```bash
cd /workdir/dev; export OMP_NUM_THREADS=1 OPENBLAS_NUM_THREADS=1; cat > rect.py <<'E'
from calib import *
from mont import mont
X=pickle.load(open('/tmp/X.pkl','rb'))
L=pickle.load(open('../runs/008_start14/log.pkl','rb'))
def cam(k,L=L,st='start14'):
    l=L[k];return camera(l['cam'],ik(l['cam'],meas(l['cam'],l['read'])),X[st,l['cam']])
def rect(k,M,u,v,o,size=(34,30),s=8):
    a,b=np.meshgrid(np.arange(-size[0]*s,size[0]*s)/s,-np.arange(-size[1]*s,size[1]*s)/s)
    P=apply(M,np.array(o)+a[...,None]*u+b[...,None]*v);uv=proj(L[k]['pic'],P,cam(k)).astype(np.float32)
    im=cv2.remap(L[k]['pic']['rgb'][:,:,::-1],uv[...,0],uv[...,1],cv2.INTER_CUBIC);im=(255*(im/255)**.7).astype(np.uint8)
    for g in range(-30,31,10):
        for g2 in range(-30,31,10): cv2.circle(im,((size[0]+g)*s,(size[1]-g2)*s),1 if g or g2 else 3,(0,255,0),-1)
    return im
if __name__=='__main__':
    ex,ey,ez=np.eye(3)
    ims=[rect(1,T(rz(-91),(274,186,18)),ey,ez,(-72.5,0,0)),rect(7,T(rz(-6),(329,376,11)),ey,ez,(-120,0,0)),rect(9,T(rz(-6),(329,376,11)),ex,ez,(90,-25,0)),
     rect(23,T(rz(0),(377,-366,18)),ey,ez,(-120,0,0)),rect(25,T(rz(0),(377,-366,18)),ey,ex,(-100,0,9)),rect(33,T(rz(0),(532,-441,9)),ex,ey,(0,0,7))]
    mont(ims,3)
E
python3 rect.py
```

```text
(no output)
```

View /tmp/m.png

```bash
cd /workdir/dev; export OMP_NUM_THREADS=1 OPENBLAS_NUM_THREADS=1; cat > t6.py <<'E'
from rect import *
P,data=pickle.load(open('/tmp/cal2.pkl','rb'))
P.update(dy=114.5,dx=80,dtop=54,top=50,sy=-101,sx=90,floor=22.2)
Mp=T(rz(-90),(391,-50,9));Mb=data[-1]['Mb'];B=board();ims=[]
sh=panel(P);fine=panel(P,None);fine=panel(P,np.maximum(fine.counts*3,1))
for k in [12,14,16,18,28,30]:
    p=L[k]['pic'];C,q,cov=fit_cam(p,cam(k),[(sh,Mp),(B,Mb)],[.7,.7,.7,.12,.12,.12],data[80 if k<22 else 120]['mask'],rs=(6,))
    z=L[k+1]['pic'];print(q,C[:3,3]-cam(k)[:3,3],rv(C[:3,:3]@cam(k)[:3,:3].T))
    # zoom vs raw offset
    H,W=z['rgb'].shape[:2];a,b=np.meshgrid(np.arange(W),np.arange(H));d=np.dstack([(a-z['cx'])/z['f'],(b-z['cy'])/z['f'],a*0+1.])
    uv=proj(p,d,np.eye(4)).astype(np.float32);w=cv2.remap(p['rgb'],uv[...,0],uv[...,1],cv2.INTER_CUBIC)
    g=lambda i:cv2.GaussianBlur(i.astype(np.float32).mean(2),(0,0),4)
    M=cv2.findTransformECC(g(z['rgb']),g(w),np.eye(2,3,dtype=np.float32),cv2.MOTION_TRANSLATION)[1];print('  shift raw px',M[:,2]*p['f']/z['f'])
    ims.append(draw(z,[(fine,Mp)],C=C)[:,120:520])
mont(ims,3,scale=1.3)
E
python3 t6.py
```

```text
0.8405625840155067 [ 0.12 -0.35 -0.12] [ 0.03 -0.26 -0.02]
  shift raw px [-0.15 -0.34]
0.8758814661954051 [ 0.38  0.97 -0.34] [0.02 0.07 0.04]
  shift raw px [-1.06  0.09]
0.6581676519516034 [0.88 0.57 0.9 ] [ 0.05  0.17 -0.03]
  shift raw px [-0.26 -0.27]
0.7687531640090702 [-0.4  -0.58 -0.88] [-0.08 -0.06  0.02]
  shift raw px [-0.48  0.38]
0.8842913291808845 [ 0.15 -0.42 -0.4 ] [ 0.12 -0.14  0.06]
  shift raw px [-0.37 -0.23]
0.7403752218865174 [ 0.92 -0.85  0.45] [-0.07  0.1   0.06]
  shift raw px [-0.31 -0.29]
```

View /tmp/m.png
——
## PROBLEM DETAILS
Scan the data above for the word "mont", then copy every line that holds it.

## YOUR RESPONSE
from mont import mont
    mont(ims,3)
mont(ims,3,scale=1.3)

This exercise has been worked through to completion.